Ce que nous appelons l’action directe n’a rien à voir avec le terrorisme, la violence gratuite, ni avec des actions symboliques : c’est une méthode politique militante. Les actions massives de protestation contre les sommets tels que le FMI, le G8, ou l’Union Européenne font perdre de la crédibilité à ces derniers et de l’autorité en montrant qu’ils ne sont pas soutenus par de grandes couches de la population. Cependant nous ne nous faisons pas d’illusion sur le fait que le simple blocage d’un sommet changera la face du monde. A contrario, un blocage vraiment efficace peut être une étape importante dans la construction du rapport de force nécessaire pour imposer une société juste. La réussite d’une telle action implique une forte mobilisation. Si une manifestation ne rassemble que quelques jeunes radicaux, il est aisé pour la police d’infiltrer ces groupes et de matraquer les participants, pour enfin les marginaliser et les criminaliser. C’est ce qu’ils ont voulu faire à Göteborg et à Gênes en s’appuyant sur des groupes anarchistes minoritaires. Pour éviter ces incidents il est nécessaire que les actions soient unitaires, c’est à dire qu’elles rassemblent les jeunes, les syndicats, les travailleurs, et démocratiques, c’est à dire contrôlées, co-organisées et librement consenties. Manifester tous ensemble augmente la force de frappe et permet d’éviter que de petits groupes ne monopolisent l’attention par des débordements isolés. Les médias n’attendent que ça pour jeter le discrédit sur le mouvement d’opposition au sommet européen. Vu que la répression policière est toujours possible, il est d’une importance cruciale que la manifestation soit bien organisée et préparée à contrer d’éventuelles attaques. Cela signifie que nous devrons prévoir des points d’appui juridique, médical, etc. Il faudra en outre un fort service d’ordre pour signifier clairement que les manifestants ne se laisseront pas faire. Si la violence devait quand même survenir, une manifestation bien organisée pourra veiller à ne pas donner l’image d’une succession d’incidents isolés. Il va de soi que nous devons nous défendre sérieusement.
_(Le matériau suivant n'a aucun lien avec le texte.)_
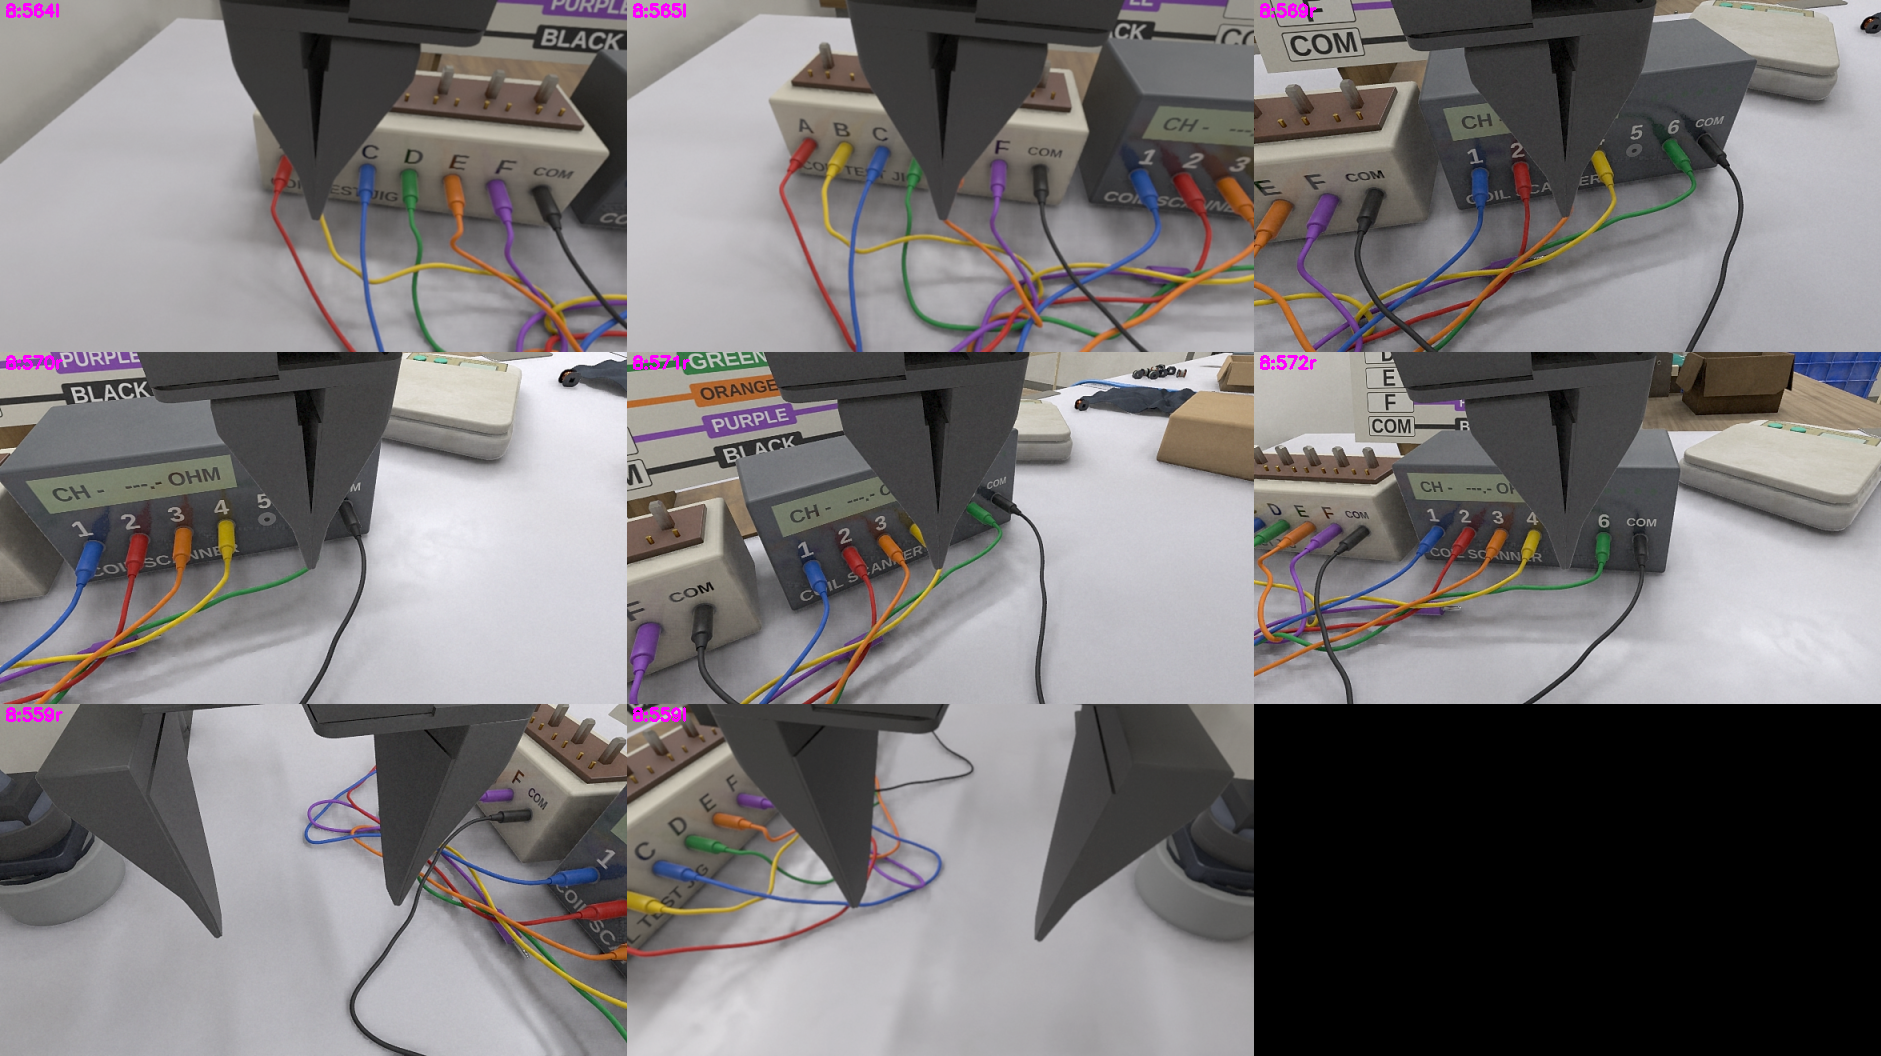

Enfin, un appel au blocage implique aussi un engagement fort : il ne s’agit pas de mener une petite action symbolique, mais bien de mener des actions concrètes en vue de développements ultérieurs. Le véritable blocage des institutions capitalistes ne peut se faire qu’au moyen de grèves, de blocage de la production et des transport par les travailleurs et d’action de masse. Les grandes grèves des routiers en 96 et 97 ou la grève de novembre décembre 1995 ont montré que les travailleurs et les jeunes sont la véritable force sociale.

La fin de la présidence belge de l’Europe ne peut pas signifier celle du mouvement anti-mondialisation. Les actions de la deuxième moitié de cette année ne seront au contraire qu’un point de départ. Nous voulons y contribuer en mettant sur pied ou en élargissant des comités d’action et de mobilisation.